A New York–based men's clothing designer, Oliver is a long-long time friend from yesteryear. His website – designed by "Domingo de Santa Clara" (also the "bcn" of the NeoKufia page): [currently on haitus] – features his unique approach to haberdashery. I hope some day his site features the wide variety of his collections to date, which are inspired by some unusual themes. "Previous collections include water-soluble clothing, extremely flammable clothing, and garments accompanied with their own soundtracks." 

Herein, a video of "The Accelerated Decay Shirt," from the Fall/Winter 2001 season, "Collapsing New Buildings." (4 min., 10.5mg; mp4 file | wmv file [requires Windows Media Player]; video credits)
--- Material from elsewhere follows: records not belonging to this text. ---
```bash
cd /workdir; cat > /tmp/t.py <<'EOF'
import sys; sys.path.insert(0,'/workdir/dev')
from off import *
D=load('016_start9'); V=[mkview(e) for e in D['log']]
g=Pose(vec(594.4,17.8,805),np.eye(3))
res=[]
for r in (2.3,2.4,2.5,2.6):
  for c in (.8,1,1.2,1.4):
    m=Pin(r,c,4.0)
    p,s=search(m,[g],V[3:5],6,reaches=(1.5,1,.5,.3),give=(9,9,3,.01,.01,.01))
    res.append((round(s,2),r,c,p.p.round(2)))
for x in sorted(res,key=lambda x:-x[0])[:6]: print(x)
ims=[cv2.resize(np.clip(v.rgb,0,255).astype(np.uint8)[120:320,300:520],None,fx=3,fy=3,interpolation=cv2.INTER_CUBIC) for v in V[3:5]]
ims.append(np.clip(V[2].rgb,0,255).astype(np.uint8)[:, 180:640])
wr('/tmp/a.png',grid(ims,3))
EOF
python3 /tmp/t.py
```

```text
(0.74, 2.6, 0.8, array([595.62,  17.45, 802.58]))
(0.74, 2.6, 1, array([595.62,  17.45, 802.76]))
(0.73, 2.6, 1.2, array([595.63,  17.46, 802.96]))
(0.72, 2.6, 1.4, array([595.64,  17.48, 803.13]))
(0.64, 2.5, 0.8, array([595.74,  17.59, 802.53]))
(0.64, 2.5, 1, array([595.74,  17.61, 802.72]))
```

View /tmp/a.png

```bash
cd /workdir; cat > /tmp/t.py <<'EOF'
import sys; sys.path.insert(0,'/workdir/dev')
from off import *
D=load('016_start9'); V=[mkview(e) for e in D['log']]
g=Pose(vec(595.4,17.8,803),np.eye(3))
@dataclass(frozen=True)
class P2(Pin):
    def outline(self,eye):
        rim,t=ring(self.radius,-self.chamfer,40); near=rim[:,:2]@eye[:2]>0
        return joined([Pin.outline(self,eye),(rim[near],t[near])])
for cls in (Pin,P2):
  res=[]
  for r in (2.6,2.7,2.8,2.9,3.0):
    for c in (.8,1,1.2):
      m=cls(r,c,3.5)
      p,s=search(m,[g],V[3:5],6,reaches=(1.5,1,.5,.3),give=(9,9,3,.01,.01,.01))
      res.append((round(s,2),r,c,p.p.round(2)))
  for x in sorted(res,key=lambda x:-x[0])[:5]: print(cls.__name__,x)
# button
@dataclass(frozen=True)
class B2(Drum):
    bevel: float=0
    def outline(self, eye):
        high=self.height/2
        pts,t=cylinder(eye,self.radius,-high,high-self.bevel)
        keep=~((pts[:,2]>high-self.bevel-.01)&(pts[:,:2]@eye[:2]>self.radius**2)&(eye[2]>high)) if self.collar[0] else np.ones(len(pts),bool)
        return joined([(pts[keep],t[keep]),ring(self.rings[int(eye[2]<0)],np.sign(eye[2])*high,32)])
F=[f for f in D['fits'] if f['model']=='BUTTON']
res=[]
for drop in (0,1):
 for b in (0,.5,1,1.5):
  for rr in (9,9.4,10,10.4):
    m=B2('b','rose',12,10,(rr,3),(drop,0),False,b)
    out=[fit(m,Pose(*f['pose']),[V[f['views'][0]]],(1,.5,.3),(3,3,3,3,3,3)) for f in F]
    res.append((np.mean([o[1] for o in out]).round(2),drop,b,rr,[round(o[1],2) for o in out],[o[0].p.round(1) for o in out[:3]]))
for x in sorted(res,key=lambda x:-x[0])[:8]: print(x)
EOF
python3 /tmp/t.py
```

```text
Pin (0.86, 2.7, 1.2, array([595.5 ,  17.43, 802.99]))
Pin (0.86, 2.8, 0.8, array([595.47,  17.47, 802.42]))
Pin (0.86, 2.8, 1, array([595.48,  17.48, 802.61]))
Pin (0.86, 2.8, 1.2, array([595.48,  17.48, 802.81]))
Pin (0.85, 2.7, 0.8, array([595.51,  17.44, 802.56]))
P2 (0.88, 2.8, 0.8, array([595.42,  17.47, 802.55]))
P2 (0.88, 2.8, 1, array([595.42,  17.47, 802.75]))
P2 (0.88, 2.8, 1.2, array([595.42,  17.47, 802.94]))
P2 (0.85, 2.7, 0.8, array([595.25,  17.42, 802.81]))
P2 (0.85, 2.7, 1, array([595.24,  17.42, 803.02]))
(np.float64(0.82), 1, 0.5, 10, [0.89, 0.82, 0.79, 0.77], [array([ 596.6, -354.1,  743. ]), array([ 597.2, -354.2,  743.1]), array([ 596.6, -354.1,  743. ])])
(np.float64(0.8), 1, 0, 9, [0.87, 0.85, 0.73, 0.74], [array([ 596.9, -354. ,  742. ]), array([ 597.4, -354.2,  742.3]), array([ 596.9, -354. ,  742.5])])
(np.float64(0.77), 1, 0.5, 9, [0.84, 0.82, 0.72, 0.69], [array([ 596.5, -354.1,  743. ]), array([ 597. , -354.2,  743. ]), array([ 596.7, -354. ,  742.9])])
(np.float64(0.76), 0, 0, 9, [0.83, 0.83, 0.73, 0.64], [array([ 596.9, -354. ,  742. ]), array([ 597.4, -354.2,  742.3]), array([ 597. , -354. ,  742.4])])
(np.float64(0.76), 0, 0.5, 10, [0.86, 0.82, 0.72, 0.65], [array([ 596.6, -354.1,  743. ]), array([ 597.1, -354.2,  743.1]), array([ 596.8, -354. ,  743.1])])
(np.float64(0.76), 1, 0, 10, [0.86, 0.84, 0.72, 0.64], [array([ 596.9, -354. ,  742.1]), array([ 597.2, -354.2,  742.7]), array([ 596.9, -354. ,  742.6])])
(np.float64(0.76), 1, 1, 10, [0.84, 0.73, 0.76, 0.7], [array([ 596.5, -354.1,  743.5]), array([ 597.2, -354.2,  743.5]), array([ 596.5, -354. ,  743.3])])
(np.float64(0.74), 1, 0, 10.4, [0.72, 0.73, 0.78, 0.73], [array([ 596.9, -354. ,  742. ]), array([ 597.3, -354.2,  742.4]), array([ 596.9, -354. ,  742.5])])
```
Oliver hints at his Spring 2006 collection in an interview in PAPER magazine.

A previous season, "inspired by British '70s glam and punk rock," had its debut featured in the March 2005 issue of SOMA Magazine:

Text and photos by Ruvan Wijesooriya

DEEP IN EAST CHINATOWN, boys as pretty as girls keep the misfits company as cigarette smoke lifts and chatter persists outside 47 Monroe Street, home to the Oliver Helden showroom. Walking up the stairs, past the Chinese brothel on the first floor and the grow-room on the second, past the hubbub of blow dryers, makeup artists, ashen-faced models and scurrying assistants buzzing about minor fashion emergencies, lands you in the textiled fantasy of Oliver Helden's squatter runway show. This is the other side of the spectrum, light years away from the champagne-doused shows of the Bryant Park Tents, where the likes of Donna K, Bill B and Michael K hold court year after year.

It has been said – and proven – that anyone can be a designer at Bryant Park if they have the money. After some mild haggling, international marketing giant IMG charges $30,000 for use of a tent for a few hours. That, combined with production, marketing and labor costs, adds up to nearly $100,000. "We put our show together for around a grand," Helden says, chuckling under his breath.

Helden created the collection, inspired by British '70s glam and punk rock, during breaks from his day-job as a designer at Marc Jacobs. Without a conglomerate parent footing the bill, Helden faced the challenges of putting together a DIY fashion show: no budget, renegade style.
Pieter Schoolwerth
Pieter Schoolwerth

"With a little arm twisting I was able to get everyone to work on the show for free and in trade for clothes," says Helden. "Fortunately, a handful of extremely talented people like the clothes and ideas, otherwise pulling off this show would have been impossible." Apart from a few professional models willing to work for clothes and exposure, the majority were random friends and people cast off the street. The production team consisted of an event producer, stylist, DJ, architect and a make-up team from MAC Cosmetics, all top-notch talent. The invites were all screenprinted by hand, the pro sound system was lent to them for the show. "Other than postage, the only thing we paid full price for were the daylight-balanced lights. We just couldn't fudge on that one and have the photos and documentation end up looking, um ... cheap," laughs Helden.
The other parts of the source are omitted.